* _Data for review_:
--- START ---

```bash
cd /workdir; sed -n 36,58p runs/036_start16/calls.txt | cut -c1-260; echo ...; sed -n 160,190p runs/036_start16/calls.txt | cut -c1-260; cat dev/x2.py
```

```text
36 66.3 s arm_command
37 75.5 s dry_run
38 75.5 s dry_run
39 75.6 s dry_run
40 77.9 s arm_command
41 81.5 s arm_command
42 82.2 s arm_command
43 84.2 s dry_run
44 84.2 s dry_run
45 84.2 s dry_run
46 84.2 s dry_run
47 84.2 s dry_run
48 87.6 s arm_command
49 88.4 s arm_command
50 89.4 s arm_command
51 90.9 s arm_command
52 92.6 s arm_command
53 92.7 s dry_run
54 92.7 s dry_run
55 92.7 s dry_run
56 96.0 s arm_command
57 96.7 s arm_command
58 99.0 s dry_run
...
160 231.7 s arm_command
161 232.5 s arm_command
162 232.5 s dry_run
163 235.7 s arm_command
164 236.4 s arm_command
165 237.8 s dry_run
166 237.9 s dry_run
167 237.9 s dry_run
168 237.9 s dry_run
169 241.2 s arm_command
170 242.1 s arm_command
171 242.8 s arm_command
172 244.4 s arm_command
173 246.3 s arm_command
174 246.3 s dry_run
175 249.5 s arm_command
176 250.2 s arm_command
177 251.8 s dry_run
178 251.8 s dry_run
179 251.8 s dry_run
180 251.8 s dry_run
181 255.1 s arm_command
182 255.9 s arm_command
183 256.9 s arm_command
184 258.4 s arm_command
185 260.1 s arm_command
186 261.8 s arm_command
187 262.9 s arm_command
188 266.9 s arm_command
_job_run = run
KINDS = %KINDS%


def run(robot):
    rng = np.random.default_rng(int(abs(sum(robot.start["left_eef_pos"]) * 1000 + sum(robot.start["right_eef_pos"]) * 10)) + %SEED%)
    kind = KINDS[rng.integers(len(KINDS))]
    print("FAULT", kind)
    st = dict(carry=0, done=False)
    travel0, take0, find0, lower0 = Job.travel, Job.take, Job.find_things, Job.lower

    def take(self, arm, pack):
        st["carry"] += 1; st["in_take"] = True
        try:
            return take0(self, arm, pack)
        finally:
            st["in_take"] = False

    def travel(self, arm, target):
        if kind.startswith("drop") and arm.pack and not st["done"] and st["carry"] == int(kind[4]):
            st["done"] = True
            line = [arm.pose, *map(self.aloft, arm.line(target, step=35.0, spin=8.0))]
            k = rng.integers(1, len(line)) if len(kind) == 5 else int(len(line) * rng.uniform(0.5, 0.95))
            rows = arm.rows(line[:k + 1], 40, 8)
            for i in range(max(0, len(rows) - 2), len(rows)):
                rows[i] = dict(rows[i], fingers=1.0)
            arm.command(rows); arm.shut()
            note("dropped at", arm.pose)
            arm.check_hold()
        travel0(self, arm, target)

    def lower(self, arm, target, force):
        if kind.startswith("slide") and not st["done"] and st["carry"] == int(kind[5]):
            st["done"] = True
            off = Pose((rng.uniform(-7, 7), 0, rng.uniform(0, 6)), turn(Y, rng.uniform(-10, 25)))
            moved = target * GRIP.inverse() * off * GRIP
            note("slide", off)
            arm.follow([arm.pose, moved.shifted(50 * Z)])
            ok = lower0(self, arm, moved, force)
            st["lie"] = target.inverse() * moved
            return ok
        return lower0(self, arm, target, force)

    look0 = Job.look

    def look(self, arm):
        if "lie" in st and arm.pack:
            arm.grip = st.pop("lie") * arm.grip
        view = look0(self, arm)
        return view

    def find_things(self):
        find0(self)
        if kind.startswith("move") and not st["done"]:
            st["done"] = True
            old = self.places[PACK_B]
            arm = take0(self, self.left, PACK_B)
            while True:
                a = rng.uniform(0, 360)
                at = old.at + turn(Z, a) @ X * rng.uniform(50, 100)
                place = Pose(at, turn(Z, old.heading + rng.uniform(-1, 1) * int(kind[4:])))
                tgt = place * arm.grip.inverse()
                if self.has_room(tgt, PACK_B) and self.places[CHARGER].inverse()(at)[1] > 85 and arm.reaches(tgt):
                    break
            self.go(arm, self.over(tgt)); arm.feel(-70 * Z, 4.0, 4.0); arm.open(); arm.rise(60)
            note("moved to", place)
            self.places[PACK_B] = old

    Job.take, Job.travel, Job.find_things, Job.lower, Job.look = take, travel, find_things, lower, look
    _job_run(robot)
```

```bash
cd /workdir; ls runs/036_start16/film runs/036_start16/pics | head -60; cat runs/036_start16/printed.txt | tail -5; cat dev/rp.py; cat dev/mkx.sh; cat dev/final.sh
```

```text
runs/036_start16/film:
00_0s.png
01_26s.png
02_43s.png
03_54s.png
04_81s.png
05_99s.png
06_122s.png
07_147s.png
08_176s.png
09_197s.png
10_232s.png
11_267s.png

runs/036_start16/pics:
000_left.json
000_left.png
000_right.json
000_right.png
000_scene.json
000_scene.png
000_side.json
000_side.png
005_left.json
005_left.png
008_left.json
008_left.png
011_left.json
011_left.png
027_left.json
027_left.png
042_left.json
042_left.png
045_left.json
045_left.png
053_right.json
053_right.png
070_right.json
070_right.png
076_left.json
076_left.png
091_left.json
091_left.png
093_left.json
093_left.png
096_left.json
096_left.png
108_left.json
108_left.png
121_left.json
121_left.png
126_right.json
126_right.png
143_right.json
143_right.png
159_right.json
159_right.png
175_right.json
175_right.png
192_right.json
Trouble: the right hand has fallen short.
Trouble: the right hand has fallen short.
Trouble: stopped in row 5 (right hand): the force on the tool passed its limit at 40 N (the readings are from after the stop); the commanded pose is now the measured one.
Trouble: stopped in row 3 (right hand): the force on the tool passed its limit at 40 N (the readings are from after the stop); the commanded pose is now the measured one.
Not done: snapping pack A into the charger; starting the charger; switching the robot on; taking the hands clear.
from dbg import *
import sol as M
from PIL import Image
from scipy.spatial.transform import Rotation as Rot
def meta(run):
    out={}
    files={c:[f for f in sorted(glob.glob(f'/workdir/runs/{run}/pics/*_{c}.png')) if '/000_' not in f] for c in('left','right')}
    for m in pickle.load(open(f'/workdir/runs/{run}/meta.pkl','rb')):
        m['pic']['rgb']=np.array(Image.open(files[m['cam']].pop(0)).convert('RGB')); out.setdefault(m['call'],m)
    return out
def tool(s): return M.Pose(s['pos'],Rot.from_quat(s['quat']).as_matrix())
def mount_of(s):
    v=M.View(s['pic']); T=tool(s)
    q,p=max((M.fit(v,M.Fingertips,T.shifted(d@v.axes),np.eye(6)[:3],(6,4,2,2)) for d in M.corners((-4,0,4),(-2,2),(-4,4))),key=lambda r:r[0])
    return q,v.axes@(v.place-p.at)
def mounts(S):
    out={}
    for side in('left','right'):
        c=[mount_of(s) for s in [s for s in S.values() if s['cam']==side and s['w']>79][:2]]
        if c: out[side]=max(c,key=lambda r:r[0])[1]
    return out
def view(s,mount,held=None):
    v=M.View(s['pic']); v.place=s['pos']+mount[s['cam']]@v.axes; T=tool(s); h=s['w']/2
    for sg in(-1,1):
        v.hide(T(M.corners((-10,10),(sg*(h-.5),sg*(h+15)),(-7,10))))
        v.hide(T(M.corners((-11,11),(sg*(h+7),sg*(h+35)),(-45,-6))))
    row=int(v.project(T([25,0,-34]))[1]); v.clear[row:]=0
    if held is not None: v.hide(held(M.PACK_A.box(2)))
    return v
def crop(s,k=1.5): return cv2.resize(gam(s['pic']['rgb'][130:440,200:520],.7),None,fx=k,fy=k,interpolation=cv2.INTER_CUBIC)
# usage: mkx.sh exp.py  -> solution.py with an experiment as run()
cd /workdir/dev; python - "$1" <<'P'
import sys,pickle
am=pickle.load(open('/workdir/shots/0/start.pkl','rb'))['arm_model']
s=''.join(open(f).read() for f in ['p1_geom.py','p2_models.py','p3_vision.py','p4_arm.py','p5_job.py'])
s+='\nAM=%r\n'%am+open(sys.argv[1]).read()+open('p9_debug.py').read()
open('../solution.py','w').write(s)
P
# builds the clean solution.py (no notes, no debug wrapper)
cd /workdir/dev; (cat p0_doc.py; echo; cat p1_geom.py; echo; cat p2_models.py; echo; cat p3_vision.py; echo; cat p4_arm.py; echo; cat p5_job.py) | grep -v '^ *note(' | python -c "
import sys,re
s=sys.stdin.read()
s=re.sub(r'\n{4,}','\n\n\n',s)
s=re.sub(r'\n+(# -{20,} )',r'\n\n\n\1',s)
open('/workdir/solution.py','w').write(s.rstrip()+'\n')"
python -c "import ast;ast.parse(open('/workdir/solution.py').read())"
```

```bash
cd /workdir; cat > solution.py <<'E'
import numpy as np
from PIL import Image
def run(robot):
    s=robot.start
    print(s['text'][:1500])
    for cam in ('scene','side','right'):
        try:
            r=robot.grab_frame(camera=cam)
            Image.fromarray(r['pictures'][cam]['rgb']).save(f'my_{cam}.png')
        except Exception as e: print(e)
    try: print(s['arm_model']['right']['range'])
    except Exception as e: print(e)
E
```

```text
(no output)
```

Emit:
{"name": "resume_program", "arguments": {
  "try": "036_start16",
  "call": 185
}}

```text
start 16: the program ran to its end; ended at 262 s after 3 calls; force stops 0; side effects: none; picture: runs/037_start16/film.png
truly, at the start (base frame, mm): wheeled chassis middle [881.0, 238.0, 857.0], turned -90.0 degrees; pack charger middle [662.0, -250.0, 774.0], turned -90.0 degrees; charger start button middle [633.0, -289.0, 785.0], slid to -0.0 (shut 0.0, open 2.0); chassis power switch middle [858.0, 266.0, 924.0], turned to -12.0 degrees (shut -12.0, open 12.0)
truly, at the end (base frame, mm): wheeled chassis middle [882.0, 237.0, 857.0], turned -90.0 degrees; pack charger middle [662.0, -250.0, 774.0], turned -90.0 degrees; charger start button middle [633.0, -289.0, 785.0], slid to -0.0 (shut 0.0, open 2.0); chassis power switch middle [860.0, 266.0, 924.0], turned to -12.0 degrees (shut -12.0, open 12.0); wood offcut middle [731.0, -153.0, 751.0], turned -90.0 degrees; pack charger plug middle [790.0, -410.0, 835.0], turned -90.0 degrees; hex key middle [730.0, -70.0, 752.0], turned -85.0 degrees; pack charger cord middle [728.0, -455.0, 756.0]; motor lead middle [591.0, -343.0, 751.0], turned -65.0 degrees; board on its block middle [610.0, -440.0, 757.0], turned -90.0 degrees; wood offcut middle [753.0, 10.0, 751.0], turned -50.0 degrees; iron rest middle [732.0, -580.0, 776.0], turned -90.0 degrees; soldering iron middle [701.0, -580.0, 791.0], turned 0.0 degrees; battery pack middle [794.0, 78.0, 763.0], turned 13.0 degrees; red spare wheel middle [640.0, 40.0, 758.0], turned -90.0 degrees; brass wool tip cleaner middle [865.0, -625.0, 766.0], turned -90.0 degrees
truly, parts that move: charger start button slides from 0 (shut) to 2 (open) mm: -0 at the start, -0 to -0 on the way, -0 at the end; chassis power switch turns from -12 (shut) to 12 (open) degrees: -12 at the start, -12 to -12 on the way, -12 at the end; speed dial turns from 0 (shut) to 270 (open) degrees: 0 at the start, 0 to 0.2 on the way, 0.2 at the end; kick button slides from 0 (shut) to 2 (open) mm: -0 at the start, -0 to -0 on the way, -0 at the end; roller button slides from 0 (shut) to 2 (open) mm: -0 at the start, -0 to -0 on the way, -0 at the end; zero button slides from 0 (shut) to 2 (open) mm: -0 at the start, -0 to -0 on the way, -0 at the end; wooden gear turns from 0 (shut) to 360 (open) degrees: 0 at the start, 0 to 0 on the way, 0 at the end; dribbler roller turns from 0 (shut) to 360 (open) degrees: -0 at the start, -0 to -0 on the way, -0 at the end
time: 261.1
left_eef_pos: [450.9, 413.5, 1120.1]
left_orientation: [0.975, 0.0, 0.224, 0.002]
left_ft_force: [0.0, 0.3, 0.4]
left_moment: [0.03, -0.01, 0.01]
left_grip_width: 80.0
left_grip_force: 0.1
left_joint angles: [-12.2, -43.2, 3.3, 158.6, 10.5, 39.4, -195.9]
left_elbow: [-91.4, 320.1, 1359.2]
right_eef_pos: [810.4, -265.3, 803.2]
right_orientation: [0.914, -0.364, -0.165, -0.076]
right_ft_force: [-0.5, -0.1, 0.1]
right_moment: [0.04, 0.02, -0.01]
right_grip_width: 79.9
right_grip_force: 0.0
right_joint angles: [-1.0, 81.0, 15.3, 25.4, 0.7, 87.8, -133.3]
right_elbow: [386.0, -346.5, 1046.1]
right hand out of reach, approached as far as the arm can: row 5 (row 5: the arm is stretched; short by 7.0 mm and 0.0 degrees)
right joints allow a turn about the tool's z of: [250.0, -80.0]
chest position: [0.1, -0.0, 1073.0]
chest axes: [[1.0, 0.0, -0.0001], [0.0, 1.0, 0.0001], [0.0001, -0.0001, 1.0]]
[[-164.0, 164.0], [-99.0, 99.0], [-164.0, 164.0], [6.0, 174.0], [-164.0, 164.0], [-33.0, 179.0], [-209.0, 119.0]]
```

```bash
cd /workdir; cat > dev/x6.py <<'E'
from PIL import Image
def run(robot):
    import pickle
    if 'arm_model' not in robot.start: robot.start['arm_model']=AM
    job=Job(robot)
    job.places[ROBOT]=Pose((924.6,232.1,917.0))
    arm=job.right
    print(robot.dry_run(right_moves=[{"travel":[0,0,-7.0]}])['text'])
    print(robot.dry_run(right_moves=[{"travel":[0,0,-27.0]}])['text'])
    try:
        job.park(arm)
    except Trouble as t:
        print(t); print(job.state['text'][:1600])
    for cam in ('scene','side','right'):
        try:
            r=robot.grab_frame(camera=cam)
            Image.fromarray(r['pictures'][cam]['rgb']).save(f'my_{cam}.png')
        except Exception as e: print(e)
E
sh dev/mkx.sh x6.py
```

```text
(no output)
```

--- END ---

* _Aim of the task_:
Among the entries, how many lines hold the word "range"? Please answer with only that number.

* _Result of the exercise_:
2